Defendant did not object to every single question during this line of testimony but its objections were sufficient to cover the whole of the material accepted as evidence. Some of it was pure hearsay. Plaintiff's testimony that Congress refused him his seat because of reaction to this newspaper story was the statement of a conclusion not susceptible of proof. There was no proof that any of these things were directly and actually caused by defendant's article. Furthermore, it amounted to proof of special damages not pleaded (Roberts v. Breckon, 31 App. Div. 431, 436, 437). The rest of plaintiff's testimony on this subject, except possibly the Chevy Chase Club expulsion, vaguely ascribed plaintiff's unpopularity as of that time to subjective reactions of individuals to the article. We need not go so far as to hold that a plaintiff can never describe specific examples of ostracism and rejection provided that, in the words of Bishop (233 N. Y. 446, 454, supra), such incidents were shown to be " the direct and well-connected result of the libel ". The better practice would be to call as witnesses for plaintiff, subject to cross-examination, the persons who were supposed to have spoken or acted adversely to plaintiff and to demonstrate, if such demonstration be possible, a connection to the libel. But, under any version of the rule of evidence suggested but not prescribed by the Bishop opinion (supra), this testimony went far beyond permissible bounds.
Another definite error committed on this trial was the admission into evidence of proof that a newspaper in Babylon, New York, not published by defendant, had, on the day after defendant's publication, carried a story telling its readers of the previous day's article in defendant's newspaper. Reception of such testimony licensed the jury to charge against defendant a separate, distinct libel (not pleaded in this complaint) by someone else, contrary to the rule that ' ' The original publisher of a libel is not responsible for its subsequent publication by others " (Seelman on Law of Libel and Slander in New York, p. 131, par. 149; Raines v. New York Press Co., 92 Hun 515; Collier v. Postum Cereal Co., 150 App. Div. 169, 175; cf. Restatement, Torts, § 578). In defense of this practice plaintiff points out that the court here admitted only so much of the Babylon Leader article as was a reprint or paraphrase of the World-Telegram article, that the Babylon paper had very small circulation compared to the metropolitan daily, and that the testimony amounted to no more than a showing of the widespread publication of defendant's libel. Those considerations, however, tend rather to minimize the effect of the error than to excuse it.
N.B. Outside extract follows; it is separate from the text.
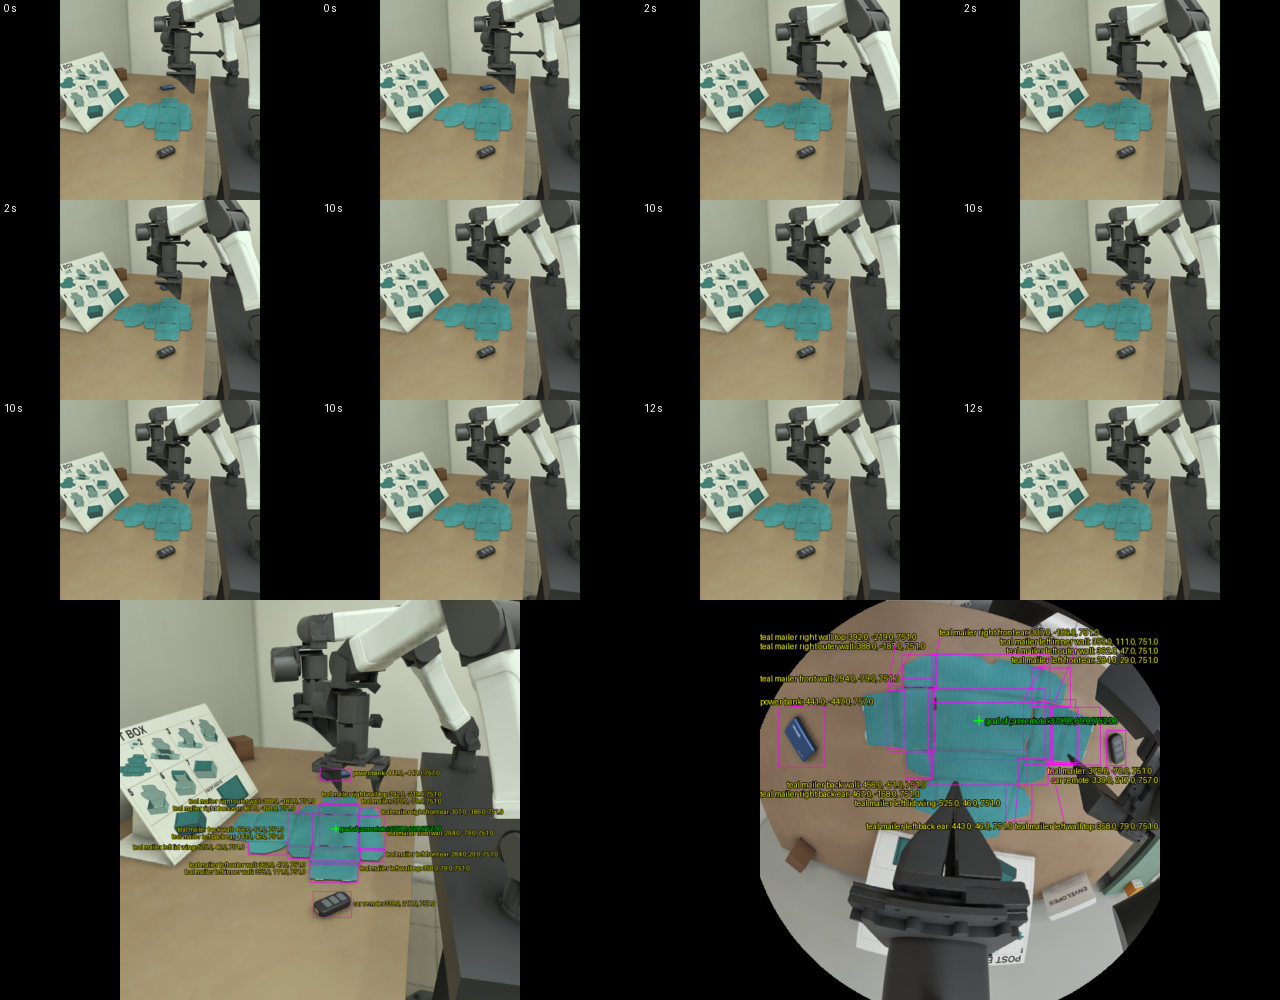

Error it was and taking together this and the error described in the paragraphs just above, we cannot say that they were entirely harm less especially since they had a tendency to arouse the prejudice of the jurors (see Anderson v. Rome, Watertown & Ogdensburgh R. R. Co., 54 N. Y. 334, 341).
We find no error in the exclusion of the Dailey deposition. Defendant was trying to prove that plaintiff, by turning over to the opposing political party the letter described in the first paragraph of this report, had brought about its distribution to the public. That fact, even if established, would not be proof that plaintiff had been guilty of the conduct charged by defendant's newspaper article. But, actually, the rejected deposition contained no proof at all that plaintiff himself had turned over the letter to the other political party's officers and there was no proof in the record that the individuals who did turn it over to those rival party officers did so as plaintiff's agents or at his request, suggestion or direction.
Because of the errors in the receipt of evidence hereinabove described, the judgments should be reversed and a new trial granted, with costs to abide the event.